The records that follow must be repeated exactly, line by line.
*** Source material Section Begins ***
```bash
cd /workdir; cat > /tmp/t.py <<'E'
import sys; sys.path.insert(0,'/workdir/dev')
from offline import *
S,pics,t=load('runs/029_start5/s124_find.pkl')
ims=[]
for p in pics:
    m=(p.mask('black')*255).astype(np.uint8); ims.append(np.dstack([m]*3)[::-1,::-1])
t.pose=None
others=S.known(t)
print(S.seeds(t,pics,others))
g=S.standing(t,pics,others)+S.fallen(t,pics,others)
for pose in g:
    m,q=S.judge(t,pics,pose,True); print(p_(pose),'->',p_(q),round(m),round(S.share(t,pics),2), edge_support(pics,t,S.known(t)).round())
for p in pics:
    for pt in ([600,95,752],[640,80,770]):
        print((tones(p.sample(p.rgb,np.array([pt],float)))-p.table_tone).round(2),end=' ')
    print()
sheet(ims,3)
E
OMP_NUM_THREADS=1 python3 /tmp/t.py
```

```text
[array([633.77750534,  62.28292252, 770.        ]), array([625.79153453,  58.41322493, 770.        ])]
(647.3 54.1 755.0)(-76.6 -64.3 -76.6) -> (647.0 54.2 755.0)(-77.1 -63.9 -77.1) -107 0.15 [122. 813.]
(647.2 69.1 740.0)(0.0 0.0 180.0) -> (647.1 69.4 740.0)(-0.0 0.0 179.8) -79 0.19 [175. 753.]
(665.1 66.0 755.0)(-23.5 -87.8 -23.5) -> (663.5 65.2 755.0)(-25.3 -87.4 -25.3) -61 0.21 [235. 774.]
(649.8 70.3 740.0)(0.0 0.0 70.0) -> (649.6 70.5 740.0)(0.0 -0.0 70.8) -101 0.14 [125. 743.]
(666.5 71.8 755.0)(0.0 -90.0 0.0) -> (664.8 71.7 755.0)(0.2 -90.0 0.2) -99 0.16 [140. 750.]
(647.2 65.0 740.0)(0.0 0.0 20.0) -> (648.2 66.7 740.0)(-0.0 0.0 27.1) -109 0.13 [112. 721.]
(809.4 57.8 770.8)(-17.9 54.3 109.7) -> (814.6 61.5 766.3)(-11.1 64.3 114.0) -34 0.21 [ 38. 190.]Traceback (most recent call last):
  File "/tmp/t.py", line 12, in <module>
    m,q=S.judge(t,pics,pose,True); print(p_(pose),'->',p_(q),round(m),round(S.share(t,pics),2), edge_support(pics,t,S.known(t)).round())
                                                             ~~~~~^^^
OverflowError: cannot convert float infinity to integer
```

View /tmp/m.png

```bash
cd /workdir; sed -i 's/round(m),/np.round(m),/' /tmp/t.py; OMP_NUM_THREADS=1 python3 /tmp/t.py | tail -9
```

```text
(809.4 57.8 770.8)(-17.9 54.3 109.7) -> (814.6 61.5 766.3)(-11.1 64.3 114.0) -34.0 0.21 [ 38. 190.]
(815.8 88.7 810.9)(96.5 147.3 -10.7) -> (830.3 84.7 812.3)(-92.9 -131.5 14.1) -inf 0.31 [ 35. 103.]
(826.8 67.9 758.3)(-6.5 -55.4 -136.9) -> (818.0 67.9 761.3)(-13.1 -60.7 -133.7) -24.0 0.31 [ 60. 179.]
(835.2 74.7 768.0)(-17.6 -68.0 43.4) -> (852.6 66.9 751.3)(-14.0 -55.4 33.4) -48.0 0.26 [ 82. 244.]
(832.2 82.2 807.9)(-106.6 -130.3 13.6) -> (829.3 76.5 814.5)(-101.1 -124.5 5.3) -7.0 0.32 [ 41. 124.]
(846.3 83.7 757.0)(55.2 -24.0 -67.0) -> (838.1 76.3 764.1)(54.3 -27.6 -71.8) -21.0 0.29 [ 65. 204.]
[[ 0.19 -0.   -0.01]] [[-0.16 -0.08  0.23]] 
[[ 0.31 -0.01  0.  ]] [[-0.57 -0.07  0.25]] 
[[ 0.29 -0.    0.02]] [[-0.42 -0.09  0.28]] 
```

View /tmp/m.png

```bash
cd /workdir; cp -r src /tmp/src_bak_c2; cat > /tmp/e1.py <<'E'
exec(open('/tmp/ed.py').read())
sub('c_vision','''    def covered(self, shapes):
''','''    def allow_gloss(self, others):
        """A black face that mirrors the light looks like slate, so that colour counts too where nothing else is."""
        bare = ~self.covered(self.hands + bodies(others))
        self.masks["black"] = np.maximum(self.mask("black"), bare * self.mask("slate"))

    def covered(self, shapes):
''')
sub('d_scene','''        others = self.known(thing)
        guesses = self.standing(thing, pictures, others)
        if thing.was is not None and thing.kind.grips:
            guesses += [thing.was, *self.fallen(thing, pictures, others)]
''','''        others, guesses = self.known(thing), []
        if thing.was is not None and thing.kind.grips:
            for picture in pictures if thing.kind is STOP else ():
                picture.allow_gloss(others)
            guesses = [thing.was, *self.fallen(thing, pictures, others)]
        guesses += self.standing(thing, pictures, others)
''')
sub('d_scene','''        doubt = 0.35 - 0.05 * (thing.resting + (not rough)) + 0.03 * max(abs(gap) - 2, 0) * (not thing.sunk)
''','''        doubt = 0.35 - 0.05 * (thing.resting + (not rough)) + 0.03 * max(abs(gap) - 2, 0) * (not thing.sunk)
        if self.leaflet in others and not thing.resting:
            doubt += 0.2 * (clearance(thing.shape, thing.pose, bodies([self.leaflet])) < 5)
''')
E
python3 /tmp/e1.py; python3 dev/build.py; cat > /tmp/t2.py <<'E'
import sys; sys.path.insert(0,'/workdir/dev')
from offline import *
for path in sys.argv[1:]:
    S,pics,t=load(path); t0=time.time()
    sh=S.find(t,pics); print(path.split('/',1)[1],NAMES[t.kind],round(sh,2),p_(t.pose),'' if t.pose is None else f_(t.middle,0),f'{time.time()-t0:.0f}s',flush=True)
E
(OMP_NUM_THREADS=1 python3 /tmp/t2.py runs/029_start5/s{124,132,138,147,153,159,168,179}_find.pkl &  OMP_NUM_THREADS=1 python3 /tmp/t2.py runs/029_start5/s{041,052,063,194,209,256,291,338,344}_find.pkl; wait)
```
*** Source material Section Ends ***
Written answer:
```bash
cd /workdir; cat > /tmp/t.py <<'E'
import sys; sys.path.insert(0,'/workdir/dev')
from offline import *
S,pics,t=load('runs/029_start5/s124_find.pkl')
ims=[]
for p in pics:
    m=(p.mask('black')*255).astype(np.uint8); ims.append(np.dstack([m]*3)[::-1,::-1])
t.pose=None
others=S.known(t)
print(S.seeds(t,pics,others))
g=S.standing(t,pics,others)+S.fallen(t,pics,others)
for pose in g:
    m,q=S.judge(t,pics,pose,True); print(p_(pose),'->',p_(q),round(m),round(S.share(t,pics),2), edge_support(pics,t,S.known(t)).round())
for p in pics:
    for pt in ([600,95,752],[640,80,770]):
        print((tones(p.sample(p.rgb,np.array([pt],float)))-p.table_tone).round(2),end=' ')
    print()
sheet(ims,3)
E
OMP_NUM_THREADS=1 python3 /tmp/t.py
```

```text
[array([633.77750534,  62.28292252, 770.        ]), array([625.79153453,  58.41322493, 770.        ])]
(647.3 54.1 755.0)(-76.6 -64.3 -76.6) -> (647.0 54.2 755.0)(-77.1 -63.9 -77.1) -107 0.15 [122. 813.]
(647.2 69.1 740.0)(0.0 0.0 180.0) -> (647.1 69.4 740.0)(-0.0 0.0 179.8) -79 0.19 [175. 753.]
(665.1 66.0 755.0)(-23.5 -87.8 -23.5) -> (663.5 65.2 755.0)(-25.3 -87.4 -25.3) -61 0.21 [235. 774.]
(649.8 70.3 740.0)(0.0 0.0 70.0) -> (649.6 70.5 740.0)(0.0 -0.0 70.8) -101 0.14 [125. 743.]
(666.5 71.8 755.0)(0.0 -90.0 0.0) -> (664.8 71.7 755.0)(0.2 -90.0 0.2) -99 0.16 [140. 750.]
(647.2 65.0 740.0)(0.0 0.0 20.0) -> (648.2 66.7 740.0)(-0.0 0.0 27.1) -109 0.13 [112. 721.]
(809.4 57.8 770.8)(-17.9 54.3 109.7) -> (814.6 61.5 766.3)(-11.1 64.3 114.0) -34 0.21 [ 38. 190.]Traceback (most recent call last):
  File "/tmp/t.py", line 12, in <module>
    m,q=S.judge(t,pics,pose,True); print(p_(pose),'->',p_(q),round(m),round(S.share(t,pics),2), edge_support(pics,t,S.known(t)).round())
                                                             ~~~~~^^^
OverflowError: cannot convert float infinity to integer
```

View /tmp/m.png

```bash
cd /workdir; sed -i 's/round(m),/np.round(m),/' /tmp/t.py; OMP_NUM_THREADS=1 python3 /tmp/t.py | tail -9
```

```text
(809.4 57.8 770.8)(-17.9 54.3 109.7) -> (814.6 61.5 766.3)(-11.1 64.3 114.0) -34.0 0.21 [ 38. 190.]
(815.8 88.7 810.9)(96.5 147.3 -10.7) -> (830.3 84.7 812.3)(-92.9 -131.5 14.1) -inf 0.31 [ 35. 103.]
(826.8 67.9 758.3)(-6.5 -55.4 -136.9) -> (818.0 67.9 761.3)(-13.1 -60.7 -133.7) -24.0 0.31 [ 60. 179.]
(835.2 74.7 768.0)(-17.6 -68.0 43.4) -> (852.6 66.9 751.3)(-14.0 -55.4 33.4) -48.0 0.26 [ 82. 244.]
(832.2 82.2 807.9)(-106.6 -130.3 13.6) -> (829.3 76.5 814.5)(-101.1 -124.5 5.3) -7.0 0.32 [ 41. 124.]
(846.3 83.7 757.0)(55.2 -24.0 -67.0) -> (838.1 76.3 764.1)(54.3 -27.6 -71.8) -21.0 0.29 [ 65. 204.]
[[ 0.19 -0.   -0.01]] [[-0.16 -0.08  0.23]] 
[[ 0.31 -0.01  0.  ]] [[-0.57 -0.07  0.25]] 
[[ 0.29 -0.    0.02]] [[-0.42 -0.09  0.28]] 
```

View /tmp/m.png

```bash
cd /workdir; cp -r src /tmp/src_bak_c2; cat > /tmp/e1.py <<'E'
exec(open('/tmp/ed.py').read())
sub('c_vision','''    def covered(self, shapes):
''','''    def allow_gloss(self, others):
        """A black face that mirrors the light looks like slate, so that colour counts too where nothing else is."""
        bare = ~self.covered(self.hands + bodies(others))
        self.masks["black"] = np.maximum(self.mask("black"), bare * self.mask("slate"))

    def covered(self, shapes):
''')
sub('d_scene','''        others = self.known(thing)
        guesses = self.standing(thing, pictures, others)
        if thing.was is not None and thing.kind.grips:
            guesses += [thing.was, *self.fallen(thing, pictures, others)]
''','''        others, guesses = self.known(thing), []
        if thing.was is not None and thing.kind.grips:
            for picture in pictures if thing.kind is STOP else ():
                picture.allow_gloss(others)
            guesses = [thing.was, *self.fallen(thing, pictures, others)]
        guesses += self.standing(thing, pictures, others)
''')
sub('d_scene','''        doubt = 0.35 - 0.05 * (thing.resting + (not rough)) + 0.03 * max(abs(gap) - 2, 0) * (not thing.sunk)
''','''        doubt = 0.35 - 0.05 * (thing.resting + (not rough)) + 0.03 * max(abs(gap) - 2, 0) * (not thing.sunk)
        if self.leaflet in others and not thing.resting:
            doubt += 0.2 * (clearance(thing.shape, thing.pose, bodies([self.leaflet])) < 5)
''')
E
python3 /tmp/e1.py; python3 dev/build.py; cat > /tmp/t2.py <<'E'
import sys; sys.path.insert(0,'/workdir/dev')
from offline import *
for path in sys.argv[1:]:
    S,pics,t=load(path); t0=time.time()
    sh=S.find(t,pics); print(path.split('/',1)[1],NAMES[t.kind],round(sh,2),p_(t.pose),'' if t.pose is None else f_(t.middle,0),f'{time.time()-t0:.0f}s',flush=True)
E
(OMP_NUM_THREADS=1 python3 /tmp/t2.py runs/029_start5/s{124,132,138,147,153,159,168,179}_find.pkl &  OMP_NUM_THREADS=1 python3 /tmp/t2.py runs/029_start5/s{041,052,063,194,209,256,291,338,344}_find.pkl; wait)
```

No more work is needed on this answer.